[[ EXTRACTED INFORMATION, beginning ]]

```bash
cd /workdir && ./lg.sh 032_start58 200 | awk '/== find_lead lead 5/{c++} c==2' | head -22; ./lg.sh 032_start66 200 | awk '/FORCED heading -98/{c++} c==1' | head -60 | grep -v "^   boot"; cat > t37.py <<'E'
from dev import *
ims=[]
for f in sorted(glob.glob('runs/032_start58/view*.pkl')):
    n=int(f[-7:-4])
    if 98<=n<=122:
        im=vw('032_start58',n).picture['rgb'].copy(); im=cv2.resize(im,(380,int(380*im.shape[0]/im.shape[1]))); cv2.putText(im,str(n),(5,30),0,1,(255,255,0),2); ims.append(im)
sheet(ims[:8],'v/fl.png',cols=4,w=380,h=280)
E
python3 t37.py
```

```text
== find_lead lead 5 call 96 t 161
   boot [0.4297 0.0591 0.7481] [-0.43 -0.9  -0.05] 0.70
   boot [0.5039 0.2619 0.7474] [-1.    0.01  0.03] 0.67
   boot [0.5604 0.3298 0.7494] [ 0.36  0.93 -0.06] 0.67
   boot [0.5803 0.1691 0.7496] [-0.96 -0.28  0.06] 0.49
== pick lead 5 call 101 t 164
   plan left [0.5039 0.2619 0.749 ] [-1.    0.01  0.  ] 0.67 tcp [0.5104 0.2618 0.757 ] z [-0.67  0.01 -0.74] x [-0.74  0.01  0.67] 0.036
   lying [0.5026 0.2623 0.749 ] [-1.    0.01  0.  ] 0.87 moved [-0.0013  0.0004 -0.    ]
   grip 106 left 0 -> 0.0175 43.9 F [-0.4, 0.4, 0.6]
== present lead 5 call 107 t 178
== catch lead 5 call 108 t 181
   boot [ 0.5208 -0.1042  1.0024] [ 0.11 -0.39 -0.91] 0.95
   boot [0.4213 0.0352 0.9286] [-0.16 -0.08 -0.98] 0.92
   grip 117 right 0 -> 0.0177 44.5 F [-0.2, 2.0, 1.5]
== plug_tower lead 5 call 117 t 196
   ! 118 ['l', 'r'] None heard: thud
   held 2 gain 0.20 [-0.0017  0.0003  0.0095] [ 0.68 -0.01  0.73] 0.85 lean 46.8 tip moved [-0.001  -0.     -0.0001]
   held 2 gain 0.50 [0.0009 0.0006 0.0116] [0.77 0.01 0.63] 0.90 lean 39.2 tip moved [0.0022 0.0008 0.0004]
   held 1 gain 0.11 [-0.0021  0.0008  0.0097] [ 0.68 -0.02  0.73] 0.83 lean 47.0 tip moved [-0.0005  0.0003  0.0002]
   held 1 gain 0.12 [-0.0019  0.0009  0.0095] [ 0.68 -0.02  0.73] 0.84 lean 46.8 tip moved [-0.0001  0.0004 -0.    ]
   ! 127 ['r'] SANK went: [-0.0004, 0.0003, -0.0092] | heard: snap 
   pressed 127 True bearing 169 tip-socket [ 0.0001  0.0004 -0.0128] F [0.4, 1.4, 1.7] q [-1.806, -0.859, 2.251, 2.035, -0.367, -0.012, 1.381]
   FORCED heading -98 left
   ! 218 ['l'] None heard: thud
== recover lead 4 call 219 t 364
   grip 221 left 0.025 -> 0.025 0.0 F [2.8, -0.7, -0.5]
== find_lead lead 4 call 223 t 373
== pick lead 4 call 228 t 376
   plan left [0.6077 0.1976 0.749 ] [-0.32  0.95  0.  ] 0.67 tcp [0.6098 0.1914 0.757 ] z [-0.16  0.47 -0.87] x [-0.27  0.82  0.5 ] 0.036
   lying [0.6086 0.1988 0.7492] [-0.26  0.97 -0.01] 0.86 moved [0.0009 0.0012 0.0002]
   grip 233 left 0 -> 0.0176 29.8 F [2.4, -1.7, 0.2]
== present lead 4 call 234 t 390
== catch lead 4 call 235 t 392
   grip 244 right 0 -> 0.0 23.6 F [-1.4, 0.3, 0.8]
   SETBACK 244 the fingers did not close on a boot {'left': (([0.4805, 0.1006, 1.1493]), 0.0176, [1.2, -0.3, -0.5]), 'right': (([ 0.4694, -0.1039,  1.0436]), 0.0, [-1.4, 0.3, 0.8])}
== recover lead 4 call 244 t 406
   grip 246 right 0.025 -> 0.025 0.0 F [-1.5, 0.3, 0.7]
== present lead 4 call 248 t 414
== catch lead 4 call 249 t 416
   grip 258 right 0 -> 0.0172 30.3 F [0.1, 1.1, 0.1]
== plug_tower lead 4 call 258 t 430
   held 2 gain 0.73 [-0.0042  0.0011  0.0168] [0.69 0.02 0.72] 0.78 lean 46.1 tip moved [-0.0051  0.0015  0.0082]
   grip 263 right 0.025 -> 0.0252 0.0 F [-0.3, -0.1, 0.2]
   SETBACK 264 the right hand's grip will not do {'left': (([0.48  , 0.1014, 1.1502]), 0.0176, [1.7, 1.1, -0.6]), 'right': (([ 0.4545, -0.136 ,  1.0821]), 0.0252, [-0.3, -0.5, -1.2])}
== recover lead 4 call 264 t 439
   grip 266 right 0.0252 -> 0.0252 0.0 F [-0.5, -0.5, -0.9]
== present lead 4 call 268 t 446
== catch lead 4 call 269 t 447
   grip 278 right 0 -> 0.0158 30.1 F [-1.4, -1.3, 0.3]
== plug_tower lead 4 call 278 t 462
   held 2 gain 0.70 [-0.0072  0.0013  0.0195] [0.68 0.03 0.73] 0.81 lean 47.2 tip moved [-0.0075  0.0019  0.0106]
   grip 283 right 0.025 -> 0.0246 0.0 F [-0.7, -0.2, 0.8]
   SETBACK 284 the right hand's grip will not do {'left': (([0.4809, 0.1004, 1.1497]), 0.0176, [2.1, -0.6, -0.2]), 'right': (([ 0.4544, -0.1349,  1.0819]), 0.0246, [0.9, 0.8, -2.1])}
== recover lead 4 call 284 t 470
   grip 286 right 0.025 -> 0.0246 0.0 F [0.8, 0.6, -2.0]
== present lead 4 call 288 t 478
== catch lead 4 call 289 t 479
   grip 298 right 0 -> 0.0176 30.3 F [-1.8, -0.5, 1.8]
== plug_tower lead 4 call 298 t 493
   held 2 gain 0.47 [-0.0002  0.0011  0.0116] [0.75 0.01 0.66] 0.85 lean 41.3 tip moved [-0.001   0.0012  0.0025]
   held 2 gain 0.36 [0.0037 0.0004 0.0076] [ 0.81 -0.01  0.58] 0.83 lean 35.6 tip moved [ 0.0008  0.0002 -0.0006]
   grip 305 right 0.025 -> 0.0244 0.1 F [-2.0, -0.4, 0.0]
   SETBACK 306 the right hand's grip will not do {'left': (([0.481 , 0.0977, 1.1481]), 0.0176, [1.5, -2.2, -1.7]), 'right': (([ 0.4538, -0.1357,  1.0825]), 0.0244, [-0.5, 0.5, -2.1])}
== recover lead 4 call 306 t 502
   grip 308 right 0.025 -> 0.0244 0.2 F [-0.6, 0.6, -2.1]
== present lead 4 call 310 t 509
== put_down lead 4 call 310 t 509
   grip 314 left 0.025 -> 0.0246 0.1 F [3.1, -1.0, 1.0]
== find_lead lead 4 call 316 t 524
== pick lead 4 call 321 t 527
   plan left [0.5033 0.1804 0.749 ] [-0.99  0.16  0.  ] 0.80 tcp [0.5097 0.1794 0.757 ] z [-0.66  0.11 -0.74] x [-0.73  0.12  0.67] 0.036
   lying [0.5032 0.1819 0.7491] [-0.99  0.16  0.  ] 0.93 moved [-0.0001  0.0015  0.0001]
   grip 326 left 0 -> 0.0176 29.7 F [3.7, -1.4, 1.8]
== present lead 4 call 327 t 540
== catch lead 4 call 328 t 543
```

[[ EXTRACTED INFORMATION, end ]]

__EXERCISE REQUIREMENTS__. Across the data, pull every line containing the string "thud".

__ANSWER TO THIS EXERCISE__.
   ! 118 ['l', 'r'] None heard: thud
   ! 218 ['l'] None heard: thud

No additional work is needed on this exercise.